Penetapan status tersangka dilakukan berdasarkan hasil penyidikan yang mengindikasikan adanya persekongkolan dan tindakan melawan hukum yang menyebabkan kerugian negara yang tidak dapat dipulihkan (total loss) sebesar Rp2,9 triliun. Nilai kerugian ini berdasarkan hasil audit Badan Pemeriksa Keuangan (BPK).

Read More

Kesembilan tersangka dijerat dengan Pasal 2 Ayat (1) dan/atau Pasal 3 juncto Pasal 18 Undang-Undang Tindak Pidana Korupsi, serta Pasal 55 Ayat (1) ke-1 KUHP. Delapan orang di antaranya telah resmi ditahan untuk masa penahanan pertama selama 20 hari, terhitung sejak 10 Juli 2025.

Namun demikian, dari sembilan tersangka, satu orang yakni Mohammad Riza Chalid tidak dilakukan penahanan karena hingga kini keberadaannya belum diketahui.

“Dugaan kami, MRC saat ini berada di luar wilayah Indonesia. Penyidik telah melayangkan pemanggilan secara patut, namun yang bersangkutan tidak pernah memenuhi panggilan hingga hari ini,” jelas Direktur Penyidikan pada Jaksa Agung Muda Tindak Pidana Khusus, Abdul Qohar, dalam konferensi pers di Kejaksaan Agung, Jakarta Selatan.

Dalam perkara ini, Riza diduga bersekongkol dengan Alfian Nasution (mantan VP Supply dan Distribusi Pertamina, 2011–2015), Hanung Budya (mantan Direktur Pemasaran dan Niaga, 2014), serta Gading Ramadhan Joedo (Komisaris PT Jenggala Maritim dan Direktur Utama PT OTM).

“MRC bersama AN, HB, dan GRJ diduga melakukan intervensi terhadap kebijakan internal PT Pertamina secara melawan hukum, guna menyepakati kerja sama penyewaan Terminal BBM Merak,” jelas Qohar.

Kontrak kerja sama tersebut dinilai sarat pelanggaran. Riza disebut telah menghilangkan skema kepemilikan aset dalam perjanjian, di mana seharusnya aset Terminal BBM Merak menjadi milik Pertamina Patra Niaga setelah masa kontrak selama 10 tahun berakhir. Namun, klausul kepemilikan tersebut secara sengaja dihapus dari dokumen kontrak.

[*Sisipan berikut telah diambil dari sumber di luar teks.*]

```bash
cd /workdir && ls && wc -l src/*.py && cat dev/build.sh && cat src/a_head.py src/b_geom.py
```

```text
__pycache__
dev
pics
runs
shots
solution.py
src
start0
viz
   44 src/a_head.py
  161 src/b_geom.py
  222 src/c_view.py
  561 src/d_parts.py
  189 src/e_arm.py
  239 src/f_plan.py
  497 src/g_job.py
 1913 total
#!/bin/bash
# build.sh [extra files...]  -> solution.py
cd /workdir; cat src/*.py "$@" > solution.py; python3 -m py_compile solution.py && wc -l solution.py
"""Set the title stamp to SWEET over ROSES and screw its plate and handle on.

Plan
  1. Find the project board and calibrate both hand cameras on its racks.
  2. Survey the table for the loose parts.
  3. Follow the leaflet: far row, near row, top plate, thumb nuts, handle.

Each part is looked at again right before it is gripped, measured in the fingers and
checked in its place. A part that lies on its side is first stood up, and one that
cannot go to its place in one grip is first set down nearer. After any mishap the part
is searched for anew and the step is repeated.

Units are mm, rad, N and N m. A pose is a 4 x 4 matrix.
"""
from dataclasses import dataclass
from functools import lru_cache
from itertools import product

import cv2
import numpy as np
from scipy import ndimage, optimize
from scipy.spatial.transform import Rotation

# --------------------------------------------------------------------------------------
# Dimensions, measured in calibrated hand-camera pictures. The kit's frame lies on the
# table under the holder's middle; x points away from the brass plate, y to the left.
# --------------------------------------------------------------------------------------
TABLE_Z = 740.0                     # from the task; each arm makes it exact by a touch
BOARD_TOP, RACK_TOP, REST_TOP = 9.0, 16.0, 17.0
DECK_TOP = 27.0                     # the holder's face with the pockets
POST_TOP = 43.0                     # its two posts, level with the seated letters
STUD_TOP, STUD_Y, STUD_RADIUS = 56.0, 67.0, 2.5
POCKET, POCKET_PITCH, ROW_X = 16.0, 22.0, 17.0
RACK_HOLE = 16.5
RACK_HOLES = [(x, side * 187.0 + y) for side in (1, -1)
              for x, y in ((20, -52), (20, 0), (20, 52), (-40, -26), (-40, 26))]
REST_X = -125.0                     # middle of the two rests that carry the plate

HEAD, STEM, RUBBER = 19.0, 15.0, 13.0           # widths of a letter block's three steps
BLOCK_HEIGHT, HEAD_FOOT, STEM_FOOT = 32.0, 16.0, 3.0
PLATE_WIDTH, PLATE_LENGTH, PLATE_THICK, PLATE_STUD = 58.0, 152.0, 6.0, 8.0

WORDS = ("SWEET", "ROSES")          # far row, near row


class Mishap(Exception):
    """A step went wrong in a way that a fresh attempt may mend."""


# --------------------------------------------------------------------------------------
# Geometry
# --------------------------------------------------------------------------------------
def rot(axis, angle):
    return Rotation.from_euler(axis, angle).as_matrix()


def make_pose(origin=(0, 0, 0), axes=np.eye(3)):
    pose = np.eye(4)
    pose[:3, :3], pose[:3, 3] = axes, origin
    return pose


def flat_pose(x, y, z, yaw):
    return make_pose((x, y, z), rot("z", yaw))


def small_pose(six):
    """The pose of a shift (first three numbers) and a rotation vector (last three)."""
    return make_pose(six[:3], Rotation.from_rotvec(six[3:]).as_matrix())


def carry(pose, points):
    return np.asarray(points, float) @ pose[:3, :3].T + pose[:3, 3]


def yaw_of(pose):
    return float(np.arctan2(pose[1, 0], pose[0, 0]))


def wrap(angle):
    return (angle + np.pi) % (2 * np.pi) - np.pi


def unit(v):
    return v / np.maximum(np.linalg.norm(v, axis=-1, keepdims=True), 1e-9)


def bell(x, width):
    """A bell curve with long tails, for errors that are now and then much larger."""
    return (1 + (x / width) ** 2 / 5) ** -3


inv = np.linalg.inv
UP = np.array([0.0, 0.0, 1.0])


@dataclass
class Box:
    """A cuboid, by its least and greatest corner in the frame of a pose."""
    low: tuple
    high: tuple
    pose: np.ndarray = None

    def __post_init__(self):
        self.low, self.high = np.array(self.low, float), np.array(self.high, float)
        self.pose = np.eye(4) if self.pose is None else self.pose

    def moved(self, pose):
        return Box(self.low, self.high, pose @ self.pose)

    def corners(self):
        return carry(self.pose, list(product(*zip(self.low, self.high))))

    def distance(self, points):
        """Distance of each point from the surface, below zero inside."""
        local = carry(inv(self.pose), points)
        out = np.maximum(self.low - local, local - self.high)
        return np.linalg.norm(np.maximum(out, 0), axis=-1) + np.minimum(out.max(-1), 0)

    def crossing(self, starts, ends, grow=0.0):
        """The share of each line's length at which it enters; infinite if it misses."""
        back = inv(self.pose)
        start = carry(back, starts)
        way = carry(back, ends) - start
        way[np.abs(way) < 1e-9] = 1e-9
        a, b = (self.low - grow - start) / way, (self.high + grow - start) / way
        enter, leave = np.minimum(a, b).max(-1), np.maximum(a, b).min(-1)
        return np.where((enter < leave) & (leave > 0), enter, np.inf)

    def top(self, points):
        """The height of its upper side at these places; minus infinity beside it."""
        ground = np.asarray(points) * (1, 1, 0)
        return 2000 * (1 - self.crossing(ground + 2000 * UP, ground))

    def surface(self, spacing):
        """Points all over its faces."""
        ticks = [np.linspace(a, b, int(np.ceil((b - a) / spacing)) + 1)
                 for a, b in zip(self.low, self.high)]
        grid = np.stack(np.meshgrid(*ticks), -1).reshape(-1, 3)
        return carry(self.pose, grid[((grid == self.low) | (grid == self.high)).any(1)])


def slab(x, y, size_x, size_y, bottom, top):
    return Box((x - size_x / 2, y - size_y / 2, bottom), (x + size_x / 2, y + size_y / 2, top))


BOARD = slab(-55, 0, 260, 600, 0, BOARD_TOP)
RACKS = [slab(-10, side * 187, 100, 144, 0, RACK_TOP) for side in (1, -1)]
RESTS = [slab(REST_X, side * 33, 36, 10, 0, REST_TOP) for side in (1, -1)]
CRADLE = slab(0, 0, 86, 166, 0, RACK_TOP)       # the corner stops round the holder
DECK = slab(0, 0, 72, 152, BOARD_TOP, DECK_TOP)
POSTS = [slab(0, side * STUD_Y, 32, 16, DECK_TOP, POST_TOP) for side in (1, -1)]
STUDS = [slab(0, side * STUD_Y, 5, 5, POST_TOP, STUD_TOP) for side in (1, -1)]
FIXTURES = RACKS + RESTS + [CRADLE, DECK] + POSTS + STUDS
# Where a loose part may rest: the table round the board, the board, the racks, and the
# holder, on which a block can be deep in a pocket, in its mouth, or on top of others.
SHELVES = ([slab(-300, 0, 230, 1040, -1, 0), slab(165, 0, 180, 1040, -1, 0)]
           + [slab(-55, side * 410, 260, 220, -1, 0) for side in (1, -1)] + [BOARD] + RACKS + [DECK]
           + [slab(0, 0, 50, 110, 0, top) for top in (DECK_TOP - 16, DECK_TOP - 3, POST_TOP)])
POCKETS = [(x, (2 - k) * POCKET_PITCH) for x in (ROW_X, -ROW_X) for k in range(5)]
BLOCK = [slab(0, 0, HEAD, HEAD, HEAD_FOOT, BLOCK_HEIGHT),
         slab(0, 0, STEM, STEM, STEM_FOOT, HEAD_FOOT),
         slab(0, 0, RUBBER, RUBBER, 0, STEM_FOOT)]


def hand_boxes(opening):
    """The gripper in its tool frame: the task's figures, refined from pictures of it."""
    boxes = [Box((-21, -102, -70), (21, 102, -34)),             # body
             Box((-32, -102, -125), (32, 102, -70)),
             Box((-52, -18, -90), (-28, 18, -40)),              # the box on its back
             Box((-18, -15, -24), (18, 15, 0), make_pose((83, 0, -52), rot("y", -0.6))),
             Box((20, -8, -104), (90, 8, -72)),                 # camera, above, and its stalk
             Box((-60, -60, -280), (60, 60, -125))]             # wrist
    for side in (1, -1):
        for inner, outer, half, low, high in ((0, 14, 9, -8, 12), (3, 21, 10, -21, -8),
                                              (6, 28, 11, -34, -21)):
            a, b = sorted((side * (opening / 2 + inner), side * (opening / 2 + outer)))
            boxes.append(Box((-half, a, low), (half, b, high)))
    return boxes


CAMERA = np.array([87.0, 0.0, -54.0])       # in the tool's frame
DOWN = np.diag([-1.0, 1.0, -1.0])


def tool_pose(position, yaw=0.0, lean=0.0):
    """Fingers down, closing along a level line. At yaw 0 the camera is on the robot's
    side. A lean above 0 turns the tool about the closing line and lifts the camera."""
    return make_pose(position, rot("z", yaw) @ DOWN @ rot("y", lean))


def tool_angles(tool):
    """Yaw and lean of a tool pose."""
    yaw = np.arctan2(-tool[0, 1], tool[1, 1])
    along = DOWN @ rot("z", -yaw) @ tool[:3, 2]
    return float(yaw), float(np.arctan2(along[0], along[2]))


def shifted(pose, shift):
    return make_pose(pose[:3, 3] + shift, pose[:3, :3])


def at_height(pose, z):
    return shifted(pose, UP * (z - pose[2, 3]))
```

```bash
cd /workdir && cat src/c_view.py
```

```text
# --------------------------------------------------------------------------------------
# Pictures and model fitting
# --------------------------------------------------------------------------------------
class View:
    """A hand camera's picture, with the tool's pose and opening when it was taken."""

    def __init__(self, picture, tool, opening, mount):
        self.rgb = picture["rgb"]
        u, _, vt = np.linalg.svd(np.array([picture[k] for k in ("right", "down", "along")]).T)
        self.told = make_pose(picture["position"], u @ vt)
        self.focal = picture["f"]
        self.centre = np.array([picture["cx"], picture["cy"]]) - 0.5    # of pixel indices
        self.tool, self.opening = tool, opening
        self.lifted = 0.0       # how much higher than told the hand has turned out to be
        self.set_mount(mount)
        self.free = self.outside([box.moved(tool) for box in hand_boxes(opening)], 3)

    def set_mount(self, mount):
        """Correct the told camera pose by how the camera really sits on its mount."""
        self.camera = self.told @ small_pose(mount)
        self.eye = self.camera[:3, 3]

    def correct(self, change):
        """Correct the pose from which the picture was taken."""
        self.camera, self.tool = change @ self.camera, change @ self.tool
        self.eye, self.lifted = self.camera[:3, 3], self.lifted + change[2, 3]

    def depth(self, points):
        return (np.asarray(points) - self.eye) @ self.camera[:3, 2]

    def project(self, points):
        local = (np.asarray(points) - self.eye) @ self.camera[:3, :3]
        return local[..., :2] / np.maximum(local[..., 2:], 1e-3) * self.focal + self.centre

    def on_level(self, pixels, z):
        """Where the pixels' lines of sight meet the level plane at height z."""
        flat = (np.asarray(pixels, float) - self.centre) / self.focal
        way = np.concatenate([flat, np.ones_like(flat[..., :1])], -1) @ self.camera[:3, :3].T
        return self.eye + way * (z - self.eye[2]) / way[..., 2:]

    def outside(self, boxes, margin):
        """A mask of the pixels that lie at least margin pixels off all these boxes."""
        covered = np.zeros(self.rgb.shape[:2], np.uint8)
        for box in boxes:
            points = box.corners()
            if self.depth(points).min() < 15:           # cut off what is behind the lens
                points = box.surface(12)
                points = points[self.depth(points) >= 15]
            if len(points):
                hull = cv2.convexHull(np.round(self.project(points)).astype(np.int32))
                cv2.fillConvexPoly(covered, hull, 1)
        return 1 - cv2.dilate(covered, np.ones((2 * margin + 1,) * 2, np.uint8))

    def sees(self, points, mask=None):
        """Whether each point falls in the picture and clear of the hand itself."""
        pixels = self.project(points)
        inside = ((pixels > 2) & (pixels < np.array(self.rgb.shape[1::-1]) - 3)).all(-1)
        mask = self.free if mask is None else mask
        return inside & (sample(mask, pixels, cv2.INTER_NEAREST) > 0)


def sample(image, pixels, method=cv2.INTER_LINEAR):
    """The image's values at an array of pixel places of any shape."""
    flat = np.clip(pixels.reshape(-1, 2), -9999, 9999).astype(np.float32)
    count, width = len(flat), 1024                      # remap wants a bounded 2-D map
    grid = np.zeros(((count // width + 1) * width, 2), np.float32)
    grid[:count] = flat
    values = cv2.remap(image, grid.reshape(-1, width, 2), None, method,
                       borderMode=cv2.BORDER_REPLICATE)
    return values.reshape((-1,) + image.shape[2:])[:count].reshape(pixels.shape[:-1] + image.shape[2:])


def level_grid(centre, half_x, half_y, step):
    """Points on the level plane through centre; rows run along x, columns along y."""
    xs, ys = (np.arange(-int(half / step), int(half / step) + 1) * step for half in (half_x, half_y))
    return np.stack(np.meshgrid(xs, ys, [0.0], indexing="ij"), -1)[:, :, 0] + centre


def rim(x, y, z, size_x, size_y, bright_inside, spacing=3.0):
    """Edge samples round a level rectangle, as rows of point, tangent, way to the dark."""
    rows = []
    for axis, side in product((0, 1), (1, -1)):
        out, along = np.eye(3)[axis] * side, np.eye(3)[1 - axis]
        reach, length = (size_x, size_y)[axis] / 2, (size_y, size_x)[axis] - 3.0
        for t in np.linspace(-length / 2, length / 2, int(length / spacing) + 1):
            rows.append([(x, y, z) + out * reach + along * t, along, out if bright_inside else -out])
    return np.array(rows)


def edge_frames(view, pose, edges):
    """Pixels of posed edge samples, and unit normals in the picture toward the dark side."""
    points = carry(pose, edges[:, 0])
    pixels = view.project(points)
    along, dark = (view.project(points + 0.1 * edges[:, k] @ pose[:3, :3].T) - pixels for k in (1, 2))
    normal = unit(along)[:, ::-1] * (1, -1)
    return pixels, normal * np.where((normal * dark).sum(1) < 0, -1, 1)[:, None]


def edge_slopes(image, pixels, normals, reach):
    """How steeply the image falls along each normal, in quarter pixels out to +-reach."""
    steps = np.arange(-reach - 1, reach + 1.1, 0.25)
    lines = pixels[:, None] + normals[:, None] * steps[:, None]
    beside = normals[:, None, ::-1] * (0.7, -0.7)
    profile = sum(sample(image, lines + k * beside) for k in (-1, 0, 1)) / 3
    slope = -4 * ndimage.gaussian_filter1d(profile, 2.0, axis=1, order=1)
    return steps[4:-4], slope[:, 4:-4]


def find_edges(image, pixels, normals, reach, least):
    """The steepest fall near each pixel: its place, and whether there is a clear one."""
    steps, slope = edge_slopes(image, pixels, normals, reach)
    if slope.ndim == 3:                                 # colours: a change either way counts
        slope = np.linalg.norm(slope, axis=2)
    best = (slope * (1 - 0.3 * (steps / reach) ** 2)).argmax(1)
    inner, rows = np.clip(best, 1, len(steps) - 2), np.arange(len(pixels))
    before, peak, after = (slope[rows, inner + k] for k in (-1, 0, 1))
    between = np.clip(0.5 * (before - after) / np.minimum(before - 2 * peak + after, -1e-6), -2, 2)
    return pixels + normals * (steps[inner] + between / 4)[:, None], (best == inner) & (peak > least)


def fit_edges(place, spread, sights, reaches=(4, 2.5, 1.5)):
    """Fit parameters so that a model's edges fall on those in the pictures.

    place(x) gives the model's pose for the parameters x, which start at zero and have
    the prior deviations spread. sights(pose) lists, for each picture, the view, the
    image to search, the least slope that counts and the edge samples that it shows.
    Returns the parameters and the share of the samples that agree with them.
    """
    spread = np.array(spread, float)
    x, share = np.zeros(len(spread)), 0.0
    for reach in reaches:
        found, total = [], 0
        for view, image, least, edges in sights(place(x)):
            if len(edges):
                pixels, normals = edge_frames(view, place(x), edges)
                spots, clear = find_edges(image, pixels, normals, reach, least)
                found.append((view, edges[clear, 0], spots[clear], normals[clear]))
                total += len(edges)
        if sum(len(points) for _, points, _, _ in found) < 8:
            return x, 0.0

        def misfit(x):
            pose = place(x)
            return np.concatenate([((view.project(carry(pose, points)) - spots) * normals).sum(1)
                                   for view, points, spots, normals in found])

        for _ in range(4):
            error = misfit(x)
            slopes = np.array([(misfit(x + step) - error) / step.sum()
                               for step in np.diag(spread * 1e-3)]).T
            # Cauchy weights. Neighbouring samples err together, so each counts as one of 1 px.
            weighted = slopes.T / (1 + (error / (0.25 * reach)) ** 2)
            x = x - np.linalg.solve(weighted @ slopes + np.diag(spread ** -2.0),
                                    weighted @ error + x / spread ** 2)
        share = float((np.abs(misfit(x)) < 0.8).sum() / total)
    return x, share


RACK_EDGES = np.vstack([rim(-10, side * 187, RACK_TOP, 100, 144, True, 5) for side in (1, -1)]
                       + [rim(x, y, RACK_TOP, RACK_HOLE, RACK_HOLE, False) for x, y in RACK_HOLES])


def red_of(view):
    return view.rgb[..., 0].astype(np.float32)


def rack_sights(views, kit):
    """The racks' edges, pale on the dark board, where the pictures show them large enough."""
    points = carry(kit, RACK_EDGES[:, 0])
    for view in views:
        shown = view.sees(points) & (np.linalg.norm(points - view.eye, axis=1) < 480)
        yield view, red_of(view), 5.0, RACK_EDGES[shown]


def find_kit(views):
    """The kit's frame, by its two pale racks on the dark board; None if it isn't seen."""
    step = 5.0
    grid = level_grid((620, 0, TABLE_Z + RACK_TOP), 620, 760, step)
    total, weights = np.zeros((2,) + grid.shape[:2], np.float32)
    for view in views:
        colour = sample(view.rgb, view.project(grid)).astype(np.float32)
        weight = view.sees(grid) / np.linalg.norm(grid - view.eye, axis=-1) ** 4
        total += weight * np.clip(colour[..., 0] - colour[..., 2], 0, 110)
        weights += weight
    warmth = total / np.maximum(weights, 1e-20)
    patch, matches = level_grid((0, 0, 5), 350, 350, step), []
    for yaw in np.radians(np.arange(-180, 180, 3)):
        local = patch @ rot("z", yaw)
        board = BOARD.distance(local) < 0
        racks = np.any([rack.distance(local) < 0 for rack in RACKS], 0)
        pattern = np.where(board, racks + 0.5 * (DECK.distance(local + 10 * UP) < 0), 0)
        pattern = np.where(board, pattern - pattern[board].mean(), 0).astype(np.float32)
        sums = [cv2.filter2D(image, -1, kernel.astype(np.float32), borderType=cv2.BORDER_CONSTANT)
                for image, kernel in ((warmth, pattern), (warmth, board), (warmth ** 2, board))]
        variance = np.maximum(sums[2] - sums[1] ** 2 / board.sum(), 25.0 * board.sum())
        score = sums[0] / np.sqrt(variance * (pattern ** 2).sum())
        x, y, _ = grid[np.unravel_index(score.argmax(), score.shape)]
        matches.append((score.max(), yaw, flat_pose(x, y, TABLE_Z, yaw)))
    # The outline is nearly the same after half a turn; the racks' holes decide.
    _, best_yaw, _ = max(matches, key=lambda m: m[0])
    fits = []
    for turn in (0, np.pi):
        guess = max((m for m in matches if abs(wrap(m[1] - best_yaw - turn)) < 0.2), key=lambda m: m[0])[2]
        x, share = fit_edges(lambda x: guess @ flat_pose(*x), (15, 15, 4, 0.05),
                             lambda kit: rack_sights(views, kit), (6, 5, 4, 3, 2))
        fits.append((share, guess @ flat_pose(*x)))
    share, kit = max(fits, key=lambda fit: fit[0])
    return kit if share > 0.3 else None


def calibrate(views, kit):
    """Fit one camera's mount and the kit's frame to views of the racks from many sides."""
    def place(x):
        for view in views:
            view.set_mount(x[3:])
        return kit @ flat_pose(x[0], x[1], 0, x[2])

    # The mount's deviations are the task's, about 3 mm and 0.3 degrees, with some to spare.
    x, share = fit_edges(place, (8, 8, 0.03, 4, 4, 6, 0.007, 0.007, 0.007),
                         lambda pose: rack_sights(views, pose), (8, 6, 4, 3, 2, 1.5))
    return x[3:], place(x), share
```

Lebih jauh, MRC juga diduga menetapkan harga sewa yang sangat tinggi dalam kerja sama tersebut, sehingga memberatkan keuangan negara dan merugikan Pertamina secara signifikan.

“Ini bukan hanya soal nilai kontrak yang di-mark up, tetapi juga bagaimana manipulasi dilakukan terhadap aset negara yang seharusnya kembali ke pangkuan BUMN,” tegas Qohar.